Ao sentar-se no carro, a respiração do Henrique ainda estava completamente descompassada.

A Isabela tinha razão em ter medo dele.

Ele nunca aprendeu a amar alguém corretamente.

Só aprendeu a evitar, a esconder, a manter uma fachada de paz sobre um terreno em ruínas.

Arrastou a Isabela para aquele lamaçal e ainda a culpou por não ser compreensiva o bastante, por não ser atenciosa o suficiente.

Por isso a Isabela foi embora.

Henrique encostou o carro no acostamento, apoiou a testa no volante e sentiu os olhos arderem violentamente.

Já que era assim, o melhor era ficar longe dela.

Henrique pegou o celular e ligou para o comando geral.

Atenderam rápido:

— Henrique? Algum problema a essa hora?

— Sobre aquele pedido de empréstimo para a unidade tática de operações especiais... eu confirmo a assinatura.

[...]

No primeiro mês após a partida da Isabela, os trâmites de transferência de ações acordados no divórcio foram concluídos.

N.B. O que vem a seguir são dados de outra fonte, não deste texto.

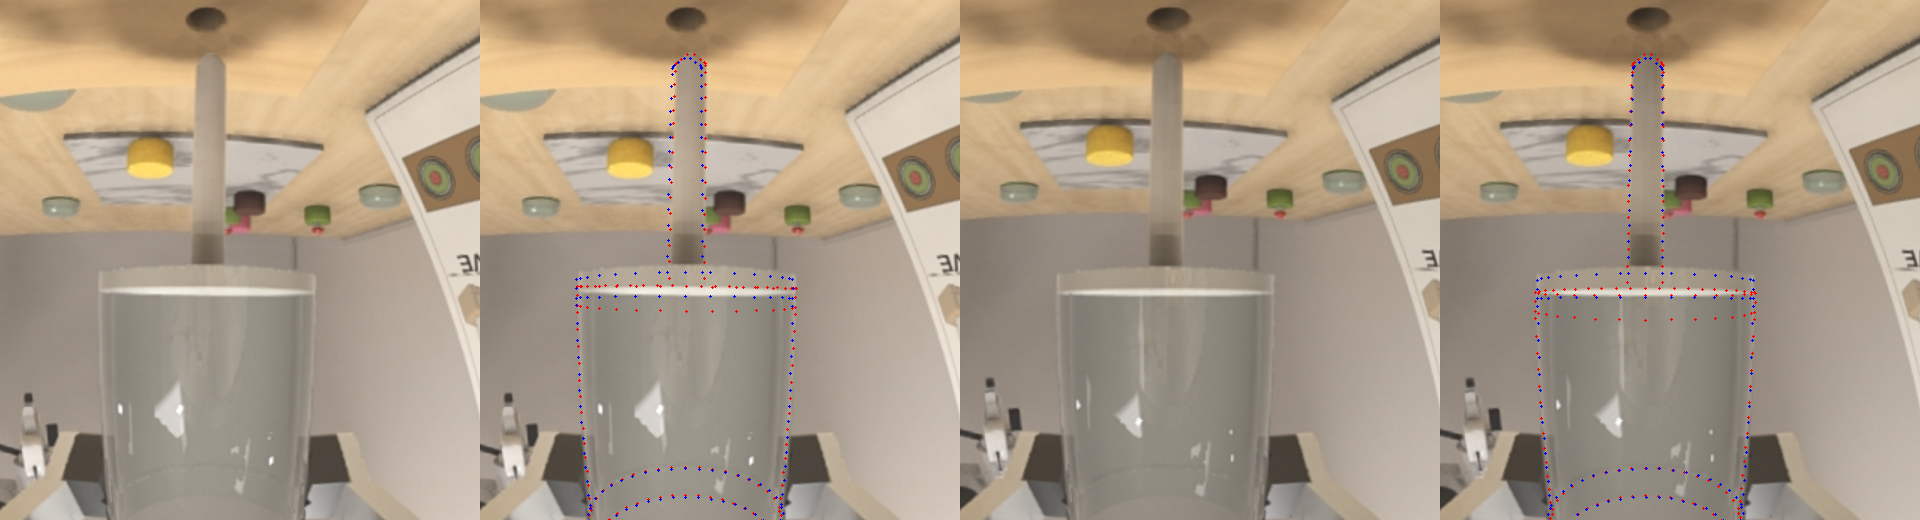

A notificação da transferência chegou à empresa da família Ferreira e precisou passar pelo crivo do Augusto Ferreira.

Naturalmente, todos na família Ferreira ficaram sabendo do divórcio.

Foi também nessa época que a ordem de transferência na polícia foi aprovada.

Na academia de polícia, o objetivo dele sempre fora ser investigador criminal; foi o avô quem o pressionou para a divisão de trânsito.

Agora, ao saber que ele não apenas mudaria de posto, mas saltaria direto para a unidade tática de forças especiais, o Velho Senhor teve um acesso de fúria e quase foi parar no hospital.

A Helena não conseguiu acalmá-lo e teve que pedir ao Henrique que voltasse para se explicar.

Não se sabe como foi a conversa, mas, no fim, a decisão foi aceita.

Henrique tomou a iniciativa de contatar o André.

O André ficou surpreso com o aparecimento dele e ainda mais chocado ao saber o motivo.

Porque o Henrique disse:

— Quero fazer um testamento.

— Sr. Henrique — disse o André —, o senhor tem trinta e um anos, saúde perfeita e nenhum histórico de doenças graves. Nessa idade, fazer um testamento geralmente é...

— Vou entrar para a unidade tática de operações especiais.

Henrique o interrompeu:

— Dr. André, aqui não há câmeras, não há gravadores, não há juiz e não há a Isabela.

André sustentou o olhar dele.

— A Isabela não abortou. O Gabriel sabe, a Davia sabe, a Ruana sabe. — Henrique listava os nomes e, a cada um, sentia como se uma faca lhe perfurasse o peito. — Como advogado que cuidou do divórcio dela, você não saberia?

André permaneceu em silêncio por um longo tempo antes de falar.

— Como advogado, meu dever é buscar o maior benefício para o meu cliente. Para a Srta. Almeida, o maior benefício era se livrar de você. Quanto a mal-entendidos causados por certas lacunas de informação, isso não está na minha alçada.

Era uma admissão tácita.

Henrique recostou-se na cadeira, inclinou a cabeça para trás, olhando para a luz no teto, e seu pomo de adão moveu-se com dificuldade.

— Eu sei.

Antes, ele achava que os amigos da Isabela não eram confiáveis, especialmente a Davia, que só sabia fazer algazarra.

Agora, ele sentia uma ponta de gratidão.

Grato por haver tantas pessoas inteligentes ao redor da Isabela, grato por ela não ter ficado esperando tolamente que ele voltasse, grato por ela ter corrido rápido e para longe o suficiente.

— Então, por favor, Dr. André, redija as cláusulas para mim.

Henrique pensou um pouco:

— Escreva que a doação é para a senhora Isabela e todos os filhos sob sua guarda. Não importa de quem seja o filho, se for ela quem cria, é para ela.